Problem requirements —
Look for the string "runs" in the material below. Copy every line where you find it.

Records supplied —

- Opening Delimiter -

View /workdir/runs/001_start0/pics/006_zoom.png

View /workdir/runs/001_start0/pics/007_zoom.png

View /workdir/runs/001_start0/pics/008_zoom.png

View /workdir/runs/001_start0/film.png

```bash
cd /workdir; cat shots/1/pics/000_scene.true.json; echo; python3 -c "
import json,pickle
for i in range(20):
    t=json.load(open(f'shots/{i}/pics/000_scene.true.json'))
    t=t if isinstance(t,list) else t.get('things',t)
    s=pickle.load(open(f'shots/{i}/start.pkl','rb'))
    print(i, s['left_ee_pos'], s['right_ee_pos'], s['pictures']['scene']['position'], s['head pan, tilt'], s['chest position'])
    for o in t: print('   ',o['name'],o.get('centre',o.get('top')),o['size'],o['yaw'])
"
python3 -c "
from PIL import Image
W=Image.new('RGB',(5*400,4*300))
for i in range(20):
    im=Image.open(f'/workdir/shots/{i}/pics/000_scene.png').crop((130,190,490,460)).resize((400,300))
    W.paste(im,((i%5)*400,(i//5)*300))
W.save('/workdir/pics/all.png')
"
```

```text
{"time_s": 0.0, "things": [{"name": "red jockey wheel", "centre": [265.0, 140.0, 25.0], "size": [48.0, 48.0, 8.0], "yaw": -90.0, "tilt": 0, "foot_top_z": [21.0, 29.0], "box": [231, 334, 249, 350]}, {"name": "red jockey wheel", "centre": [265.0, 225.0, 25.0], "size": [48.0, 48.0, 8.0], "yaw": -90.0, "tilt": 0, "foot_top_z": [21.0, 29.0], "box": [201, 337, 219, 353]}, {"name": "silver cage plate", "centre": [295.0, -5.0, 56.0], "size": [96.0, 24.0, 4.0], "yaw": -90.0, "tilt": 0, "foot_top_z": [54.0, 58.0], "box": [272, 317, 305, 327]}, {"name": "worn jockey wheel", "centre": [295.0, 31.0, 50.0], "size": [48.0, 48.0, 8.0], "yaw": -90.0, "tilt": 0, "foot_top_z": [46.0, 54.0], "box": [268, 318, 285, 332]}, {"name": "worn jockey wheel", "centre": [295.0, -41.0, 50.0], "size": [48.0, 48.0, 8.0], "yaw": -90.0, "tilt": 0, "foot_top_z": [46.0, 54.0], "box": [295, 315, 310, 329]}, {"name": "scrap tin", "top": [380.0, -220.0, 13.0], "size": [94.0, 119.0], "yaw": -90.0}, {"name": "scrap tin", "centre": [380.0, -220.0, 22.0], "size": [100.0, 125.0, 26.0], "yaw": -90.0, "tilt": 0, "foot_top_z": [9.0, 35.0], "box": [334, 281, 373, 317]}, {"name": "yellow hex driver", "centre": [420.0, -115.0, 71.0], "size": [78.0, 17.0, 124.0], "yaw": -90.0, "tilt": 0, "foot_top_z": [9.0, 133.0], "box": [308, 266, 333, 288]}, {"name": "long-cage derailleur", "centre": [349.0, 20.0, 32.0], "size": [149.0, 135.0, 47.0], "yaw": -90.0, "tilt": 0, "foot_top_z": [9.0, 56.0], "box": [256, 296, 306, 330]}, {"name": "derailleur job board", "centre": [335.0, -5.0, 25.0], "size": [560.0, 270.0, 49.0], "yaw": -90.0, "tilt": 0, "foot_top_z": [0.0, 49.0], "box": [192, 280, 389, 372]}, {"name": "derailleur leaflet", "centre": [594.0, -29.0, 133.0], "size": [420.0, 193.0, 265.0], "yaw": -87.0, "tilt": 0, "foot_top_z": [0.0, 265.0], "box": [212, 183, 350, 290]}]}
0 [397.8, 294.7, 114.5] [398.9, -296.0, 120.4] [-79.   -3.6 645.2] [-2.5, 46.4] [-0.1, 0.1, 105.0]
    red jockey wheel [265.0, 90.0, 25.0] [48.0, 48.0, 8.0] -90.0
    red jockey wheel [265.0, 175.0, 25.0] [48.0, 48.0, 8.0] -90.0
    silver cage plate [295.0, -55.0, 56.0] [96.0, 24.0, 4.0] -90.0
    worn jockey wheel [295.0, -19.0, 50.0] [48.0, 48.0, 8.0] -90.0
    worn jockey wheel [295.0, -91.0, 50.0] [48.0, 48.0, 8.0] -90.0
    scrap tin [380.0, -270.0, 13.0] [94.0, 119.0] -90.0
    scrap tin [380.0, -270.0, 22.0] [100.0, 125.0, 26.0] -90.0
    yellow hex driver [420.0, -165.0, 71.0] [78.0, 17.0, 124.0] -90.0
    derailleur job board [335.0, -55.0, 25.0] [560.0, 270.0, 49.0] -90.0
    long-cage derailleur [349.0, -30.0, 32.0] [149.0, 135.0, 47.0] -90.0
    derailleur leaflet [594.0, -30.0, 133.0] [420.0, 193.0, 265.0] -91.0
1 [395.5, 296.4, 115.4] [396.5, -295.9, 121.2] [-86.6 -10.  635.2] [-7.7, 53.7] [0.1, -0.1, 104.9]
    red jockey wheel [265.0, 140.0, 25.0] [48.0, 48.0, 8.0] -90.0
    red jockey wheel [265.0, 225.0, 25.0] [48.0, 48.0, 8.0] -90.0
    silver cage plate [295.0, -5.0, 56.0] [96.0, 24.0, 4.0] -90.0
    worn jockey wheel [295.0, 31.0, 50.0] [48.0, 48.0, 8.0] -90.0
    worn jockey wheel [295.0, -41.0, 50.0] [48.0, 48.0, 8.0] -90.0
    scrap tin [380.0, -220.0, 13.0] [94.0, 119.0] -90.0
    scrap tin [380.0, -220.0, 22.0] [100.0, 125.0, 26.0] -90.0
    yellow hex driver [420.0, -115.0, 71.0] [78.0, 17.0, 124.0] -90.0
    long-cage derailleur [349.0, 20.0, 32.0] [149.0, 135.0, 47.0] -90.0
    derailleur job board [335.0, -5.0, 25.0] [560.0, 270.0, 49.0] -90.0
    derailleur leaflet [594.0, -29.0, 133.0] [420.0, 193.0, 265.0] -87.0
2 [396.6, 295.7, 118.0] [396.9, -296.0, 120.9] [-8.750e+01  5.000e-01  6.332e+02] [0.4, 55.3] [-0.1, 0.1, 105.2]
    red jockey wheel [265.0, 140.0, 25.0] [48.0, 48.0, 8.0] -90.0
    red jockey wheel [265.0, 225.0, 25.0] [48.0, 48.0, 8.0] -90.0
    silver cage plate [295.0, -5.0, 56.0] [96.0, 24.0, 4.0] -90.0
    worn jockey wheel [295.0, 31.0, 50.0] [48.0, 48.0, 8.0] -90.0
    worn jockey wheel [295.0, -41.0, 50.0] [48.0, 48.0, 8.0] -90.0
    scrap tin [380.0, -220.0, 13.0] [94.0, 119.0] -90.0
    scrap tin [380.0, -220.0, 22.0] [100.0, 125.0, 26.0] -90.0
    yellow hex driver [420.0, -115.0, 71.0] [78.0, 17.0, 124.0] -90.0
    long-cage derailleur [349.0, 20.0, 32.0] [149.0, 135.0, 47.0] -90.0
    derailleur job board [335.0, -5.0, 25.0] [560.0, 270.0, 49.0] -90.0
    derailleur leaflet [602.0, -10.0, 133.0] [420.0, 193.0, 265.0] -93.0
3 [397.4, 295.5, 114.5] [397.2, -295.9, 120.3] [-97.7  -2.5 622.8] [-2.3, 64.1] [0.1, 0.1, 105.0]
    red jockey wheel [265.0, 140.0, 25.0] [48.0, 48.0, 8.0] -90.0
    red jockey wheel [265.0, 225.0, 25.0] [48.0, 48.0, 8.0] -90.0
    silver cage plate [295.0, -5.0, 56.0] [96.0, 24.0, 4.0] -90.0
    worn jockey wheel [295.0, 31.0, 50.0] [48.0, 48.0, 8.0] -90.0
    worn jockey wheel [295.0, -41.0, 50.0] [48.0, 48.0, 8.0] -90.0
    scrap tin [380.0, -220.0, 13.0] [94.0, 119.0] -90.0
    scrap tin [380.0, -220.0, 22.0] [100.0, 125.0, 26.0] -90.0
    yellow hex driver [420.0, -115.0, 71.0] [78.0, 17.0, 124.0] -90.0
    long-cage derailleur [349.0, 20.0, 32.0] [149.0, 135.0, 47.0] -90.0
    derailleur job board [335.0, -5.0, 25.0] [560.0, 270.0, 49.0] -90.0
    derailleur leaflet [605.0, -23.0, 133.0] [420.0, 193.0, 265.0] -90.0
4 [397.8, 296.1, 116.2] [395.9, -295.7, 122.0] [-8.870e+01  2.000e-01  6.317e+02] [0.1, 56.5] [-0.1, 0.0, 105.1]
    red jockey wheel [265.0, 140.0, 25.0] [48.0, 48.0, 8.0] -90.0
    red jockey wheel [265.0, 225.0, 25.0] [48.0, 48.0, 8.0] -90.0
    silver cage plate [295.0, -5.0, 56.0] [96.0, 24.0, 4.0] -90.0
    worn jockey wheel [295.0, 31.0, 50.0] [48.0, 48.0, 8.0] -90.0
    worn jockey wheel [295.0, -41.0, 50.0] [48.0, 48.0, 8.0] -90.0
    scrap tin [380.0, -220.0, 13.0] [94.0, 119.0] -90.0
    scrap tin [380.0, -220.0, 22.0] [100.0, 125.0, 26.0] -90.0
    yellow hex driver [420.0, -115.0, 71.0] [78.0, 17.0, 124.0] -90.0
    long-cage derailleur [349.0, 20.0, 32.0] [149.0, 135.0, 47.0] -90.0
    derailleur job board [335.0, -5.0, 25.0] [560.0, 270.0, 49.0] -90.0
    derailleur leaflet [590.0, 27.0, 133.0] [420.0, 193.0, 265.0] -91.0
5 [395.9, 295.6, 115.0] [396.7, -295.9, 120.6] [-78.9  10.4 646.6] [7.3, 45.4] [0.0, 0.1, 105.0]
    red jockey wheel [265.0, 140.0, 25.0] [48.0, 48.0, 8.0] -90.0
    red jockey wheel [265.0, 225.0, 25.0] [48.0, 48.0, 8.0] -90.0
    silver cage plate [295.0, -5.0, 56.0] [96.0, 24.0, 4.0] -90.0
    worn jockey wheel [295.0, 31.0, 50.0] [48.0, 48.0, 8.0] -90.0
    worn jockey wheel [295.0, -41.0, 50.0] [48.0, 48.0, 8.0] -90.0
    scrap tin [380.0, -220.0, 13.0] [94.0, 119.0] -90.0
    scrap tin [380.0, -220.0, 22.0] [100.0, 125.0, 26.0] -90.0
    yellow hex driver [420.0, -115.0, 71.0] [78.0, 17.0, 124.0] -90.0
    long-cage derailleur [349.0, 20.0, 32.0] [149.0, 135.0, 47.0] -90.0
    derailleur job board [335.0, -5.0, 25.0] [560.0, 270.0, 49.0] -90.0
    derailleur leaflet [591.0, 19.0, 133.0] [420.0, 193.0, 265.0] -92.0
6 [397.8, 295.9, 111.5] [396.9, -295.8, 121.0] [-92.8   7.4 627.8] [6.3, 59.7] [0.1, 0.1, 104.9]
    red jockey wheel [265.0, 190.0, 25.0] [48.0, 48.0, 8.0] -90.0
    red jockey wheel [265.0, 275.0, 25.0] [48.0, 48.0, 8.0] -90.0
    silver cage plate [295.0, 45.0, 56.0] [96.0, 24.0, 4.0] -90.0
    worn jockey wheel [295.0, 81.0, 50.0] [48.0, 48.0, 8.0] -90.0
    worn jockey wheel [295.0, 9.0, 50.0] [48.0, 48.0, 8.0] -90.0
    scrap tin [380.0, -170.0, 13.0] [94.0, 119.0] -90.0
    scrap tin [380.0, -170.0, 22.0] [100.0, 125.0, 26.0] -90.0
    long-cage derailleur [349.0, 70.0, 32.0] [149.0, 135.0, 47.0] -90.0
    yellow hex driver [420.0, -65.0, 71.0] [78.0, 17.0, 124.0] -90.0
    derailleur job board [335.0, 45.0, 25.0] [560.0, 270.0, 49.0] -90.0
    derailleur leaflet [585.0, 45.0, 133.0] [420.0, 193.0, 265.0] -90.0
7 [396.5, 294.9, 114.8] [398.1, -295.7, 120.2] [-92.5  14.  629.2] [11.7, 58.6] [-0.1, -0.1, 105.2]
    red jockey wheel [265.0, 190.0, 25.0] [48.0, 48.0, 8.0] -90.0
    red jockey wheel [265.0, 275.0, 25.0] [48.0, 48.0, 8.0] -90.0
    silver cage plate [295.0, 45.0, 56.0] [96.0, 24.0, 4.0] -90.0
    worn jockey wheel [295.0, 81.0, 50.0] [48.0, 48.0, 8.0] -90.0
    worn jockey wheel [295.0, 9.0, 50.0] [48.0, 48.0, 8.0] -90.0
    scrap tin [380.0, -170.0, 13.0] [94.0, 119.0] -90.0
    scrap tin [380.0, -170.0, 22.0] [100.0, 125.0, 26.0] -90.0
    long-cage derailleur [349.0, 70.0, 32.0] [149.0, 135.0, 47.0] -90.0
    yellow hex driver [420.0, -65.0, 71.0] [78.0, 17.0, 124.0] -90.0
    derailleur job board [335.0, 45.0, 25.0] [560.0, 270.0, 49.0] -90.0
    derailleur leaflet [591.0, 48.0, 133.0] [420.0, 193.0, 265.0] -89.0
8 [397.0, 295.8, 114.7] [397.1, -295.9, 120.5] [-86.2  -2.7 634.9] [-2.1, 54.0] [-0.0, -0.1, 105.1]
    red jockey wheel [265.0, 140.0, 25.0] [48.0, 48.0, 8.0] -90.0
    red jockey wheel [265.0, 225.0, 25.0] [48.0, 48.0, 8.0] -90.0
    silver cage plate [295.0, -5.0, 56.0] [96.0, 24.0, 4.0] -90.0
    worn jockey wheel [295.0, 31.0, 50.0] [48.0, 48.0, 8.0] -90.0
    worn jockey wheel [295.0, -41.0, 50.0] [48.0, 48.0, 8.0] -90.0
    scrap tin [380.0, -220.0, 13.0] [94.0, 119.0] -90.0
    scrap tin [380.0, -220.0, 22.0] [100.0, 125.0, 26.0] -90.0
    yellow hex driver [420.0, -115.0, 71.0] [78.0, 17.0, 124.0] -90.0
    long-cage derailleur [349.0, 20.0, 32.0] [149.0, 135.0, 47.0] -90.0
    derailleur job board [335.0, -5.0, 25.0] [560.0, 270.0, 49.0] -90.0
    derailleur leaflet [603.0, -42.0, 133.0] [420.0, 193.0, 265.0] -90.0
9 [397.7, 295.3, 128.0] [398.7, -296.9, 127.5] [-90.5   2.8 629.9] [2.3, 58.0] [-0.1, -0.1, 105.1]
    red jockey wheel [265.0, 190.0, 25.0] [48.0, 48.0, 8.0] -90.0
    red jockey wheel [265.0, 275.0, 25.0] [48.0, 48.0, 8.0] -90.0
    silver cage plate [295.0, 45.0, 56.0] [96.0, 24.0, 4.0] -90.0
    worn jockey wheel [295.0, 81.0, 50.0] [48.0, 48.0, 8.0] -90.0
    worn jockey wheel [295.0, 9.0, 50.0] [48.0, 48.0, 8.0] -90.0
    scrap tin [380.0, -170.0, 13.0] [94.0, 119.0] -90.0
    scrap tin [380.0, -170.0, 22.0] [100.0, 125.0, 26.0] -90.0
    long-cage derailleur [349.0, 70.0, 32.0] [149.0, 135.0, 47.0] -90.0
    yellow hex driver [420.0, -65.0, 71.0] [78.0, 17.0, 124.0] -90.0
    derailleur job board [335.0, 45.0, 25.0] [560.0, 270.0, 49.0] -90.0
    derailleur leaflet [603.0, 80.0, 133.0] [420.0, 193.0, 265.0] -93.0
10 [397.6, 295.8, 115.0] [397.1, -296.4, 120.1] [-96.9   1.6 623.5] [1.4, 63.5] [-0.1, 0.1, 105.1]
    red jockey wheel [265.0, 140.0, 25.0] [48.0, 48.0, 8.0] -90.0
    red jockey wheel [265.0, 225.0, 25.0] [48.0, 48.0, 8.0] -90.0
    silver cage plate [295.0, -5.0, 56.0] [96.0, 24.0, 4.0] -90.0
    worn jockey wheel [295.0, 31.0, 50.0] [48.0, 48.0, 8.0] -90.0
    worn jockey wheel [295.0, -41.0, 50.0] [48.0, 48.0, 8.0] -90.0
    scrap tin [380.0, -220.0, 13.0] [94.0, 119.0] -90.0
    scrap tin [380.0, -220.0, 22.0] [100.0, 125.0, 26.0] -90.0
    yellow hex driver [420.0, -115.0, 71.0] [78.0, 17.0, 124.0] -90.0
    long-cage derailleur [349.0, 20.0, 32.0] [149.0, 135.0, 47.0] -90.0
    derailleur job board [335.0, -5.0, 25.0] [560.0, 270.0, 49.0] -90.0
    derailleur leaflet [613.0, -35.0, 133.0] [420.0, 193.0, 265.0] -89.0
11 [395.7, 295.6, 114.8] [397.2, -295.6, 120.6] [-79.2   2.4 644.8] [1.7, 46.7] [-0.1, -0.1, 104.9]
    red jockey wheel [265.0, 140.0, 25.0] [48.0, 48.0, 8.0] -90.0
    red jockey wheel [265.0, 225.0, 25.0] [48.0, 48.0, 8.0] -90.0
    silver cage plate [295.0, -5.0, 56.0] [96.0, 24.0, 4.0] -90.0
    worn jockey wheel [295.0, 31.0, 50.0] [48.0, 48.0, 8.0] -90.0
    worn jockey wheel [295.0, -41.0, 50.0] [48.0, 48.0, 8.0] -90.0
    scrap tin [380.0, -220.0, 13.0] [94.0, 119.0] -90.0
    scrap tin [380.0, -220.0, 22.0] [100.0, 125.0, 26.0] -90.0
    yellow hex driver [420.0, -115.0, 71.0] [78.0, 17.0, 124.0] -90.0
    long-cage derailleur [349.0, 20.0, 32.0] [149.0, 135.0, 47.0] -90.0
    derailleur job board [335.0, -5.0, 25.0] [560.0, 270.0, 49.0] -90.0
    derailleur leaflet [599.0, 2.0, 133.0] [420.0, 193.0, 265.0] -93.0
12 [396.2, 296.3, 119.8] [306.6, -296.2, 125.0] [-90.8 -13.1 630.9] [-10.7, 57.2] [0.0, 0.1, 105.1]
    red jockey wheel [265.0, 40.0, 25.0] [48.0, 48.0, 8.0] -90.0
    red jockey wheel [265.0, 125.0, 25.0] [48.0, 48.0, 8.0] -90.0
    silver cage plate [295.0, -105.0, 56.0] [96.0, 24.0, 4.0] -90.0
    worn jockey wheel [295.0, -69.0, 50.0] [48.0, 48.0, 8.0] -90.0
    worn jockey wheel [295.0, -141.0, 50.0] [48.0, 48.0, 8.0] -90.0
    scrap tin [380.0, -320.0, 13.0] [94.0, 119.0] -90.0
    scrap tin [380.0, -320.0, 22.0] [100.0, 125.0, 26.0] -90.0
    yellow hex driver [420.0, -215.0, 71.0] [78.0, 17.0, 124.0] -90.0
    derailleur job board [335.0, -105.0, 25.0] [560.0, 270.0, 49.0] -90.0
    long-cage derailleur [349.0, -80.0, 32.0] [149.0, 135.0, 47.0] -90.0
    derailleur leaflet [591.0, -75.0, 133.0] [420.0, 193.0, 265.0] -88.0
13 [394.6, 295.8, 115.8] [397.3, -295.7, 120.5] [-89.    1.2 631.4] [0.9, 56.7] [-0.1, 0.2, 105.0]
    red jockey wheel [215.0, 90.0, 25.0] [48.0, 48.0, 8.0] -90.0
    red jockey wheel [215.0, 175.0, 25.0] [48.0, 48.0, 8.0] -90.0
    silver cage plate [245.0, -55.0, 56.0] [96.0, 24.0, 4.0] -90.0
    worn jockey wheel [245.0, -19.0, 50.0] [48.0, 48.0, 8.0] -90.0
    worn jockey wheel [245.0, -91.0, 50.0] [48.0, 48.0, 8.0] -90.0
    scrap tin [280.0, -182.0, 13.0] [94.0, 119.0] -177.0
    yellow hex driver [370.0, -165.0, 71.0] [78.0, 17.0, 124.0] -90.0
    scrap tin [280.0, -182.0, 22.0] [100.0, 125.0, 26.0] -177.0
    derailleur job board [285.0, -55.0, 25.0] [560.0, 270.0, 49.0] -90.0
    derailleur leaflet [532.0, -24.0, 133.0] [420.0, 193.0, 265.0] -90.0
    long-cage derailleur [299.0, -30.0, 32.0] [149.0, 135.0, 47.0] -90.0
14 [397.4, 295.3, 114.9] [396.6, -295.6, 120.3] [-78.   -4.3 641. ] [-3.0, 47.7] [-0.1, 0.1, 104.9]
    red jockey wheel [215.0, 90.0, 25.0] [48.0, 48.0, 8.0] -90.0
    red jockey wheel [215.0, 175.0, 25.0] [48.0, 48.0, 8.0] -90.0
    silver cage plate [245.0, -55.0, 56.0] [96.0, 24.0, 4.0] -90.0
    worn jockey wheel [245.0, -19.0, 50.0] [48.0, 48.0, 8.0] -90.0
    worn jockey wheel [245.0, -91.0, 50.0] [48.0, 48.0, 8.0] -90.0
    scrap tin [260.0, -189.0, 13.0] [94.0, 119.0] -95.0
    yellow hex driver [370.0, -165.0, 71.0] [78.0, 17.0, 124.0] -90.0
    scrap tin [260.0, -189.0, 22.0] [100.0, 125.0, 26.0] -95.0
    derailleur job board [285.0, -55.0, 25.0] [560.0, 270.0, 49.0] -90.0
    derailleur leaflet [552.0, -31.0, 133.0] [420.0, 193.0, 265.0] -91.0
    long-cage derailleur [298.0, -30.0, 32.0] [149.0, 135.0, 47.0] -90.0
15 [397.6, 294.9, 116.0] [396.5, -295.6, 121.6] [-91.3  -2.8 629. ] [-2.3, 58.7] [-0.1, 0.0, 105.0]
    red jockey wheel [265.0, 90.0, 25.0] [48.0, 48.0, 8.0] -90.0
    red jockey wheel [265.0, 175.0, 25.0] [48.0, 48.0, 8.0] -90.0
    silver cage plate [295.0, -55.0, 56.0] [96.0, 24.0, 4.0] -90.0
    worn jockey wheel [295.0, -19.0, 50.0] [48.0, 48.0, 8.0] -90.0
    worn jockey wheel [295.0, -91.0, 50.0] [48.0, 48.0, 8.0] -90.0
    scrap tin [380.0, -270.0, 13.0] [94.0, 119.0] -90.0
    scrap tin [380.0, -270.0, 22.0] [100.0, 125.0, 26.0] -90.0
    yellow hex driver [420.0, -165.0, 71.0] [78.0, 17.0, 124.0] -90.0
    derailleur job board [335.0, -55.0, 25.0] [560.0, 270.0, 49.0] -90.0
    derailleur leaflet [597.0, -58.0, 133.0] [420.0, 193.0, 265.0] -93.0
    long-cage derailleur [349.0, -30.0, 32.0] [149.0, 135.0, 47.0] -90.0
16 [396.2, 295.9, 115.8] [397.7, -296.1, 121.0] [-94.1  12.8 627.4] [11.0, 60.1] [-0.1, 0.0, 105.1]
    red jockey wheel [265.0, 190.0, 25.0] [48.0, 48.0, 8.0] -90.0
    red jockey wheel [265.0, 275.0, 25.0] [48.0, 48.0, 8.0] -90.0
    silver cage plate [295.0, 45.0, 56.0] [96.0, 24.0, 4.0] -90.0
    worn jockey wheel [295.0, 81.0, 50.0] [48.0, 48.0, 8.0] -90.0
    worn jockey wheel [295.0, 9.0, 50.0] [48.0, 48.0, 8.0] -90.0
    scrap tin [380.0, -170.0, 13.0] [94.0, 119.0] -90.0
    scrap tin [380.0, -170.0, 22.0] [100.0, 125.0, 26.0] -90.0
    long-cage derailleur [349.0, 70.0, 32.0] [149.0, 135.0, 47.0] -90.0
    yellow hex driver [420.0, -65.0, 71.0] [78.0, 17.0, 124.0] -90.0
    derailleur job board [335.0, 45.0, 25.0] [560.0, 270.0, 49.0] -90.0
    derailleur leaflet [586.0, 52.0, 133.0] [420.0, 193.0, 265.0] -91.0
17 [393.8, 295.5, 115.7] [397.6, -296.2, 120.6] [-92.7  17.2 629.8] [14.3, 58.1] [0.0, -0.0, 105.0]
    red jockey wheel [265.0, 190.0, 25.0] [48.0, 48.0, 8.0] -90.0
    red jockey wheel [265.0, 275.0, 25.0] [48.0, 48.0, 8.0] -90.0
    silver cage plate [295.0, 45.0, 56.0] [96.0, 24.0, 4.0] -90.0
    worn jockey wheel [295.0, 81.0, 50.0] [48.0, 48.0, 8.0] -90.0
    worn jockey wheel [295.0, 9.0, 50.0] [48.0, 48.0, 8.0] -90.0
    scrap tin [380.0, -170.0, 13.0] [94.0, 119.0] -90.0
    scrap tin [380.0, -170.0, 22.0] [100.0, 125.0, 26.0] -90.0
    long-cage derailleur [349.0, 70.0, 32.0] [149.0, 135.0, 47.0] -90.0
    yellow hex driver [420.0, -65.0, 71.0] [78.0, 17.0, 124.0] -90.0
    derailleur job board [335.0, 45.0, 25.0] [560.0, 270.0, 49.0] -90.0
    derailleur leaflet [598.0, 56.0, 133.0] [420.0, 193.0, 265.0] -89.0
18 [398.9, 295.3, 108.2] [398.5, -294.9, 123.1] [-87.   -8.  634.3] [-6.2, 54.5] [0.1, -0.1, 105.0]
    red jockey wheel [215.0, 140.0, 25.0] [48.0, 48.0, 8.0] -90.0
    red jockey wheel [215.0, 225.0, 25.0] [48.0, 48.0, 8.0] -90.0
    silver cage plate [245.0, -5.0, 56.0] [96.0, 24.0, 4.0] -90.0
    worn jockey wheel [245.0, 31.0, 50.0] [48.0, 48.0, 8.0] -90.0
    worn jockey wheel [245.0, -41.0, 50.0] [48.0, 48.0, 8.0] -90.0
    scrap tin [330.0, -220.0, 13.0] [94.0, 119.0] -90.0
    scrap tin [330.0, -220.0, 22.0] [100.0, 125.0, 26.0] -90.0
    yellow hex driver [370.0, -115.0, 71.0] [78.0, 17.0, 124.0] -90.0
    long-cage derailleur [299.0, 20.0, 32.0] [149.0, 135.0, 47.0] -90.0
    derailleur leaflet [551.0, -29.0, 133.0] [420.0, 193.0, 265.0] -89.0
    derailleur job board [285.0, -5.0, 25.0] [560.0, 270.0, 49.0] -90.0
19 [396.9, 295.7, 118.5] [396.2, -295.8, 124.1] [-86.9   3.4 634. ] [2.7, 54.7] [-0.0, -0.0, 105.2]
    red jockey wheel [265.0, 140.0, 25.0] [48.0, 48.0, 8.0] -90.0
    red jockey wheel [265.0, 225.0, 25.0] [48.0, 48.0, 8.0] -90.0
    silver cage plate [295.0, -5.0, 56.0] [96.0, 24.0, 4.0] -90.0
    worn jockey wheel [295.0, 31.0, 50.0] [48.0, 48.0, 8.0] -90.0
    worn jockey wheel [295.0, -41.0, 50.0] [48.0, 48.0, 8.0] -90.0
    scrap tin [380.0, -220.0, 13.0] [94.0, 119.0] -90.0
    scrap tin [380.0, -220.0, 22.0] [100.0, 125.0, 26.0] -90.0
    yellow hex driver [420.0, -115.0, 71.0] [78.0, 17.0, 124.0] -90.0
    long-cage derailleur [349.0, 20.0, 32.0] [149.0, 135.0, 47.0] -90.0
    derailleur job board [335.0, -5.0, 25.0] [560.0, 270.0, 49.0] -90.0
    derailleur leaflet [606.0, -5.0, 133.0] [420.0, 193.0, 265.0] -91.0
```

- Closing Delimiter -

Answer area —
View /workdir/runs/001_start0/pics/006_zoom.png
View /workdir/runs/001_start0/pics/007_zoom.png
View /workdir/runs/001_start0/pics/008_zoom.png
View /workdir/runs/001_start0/film.png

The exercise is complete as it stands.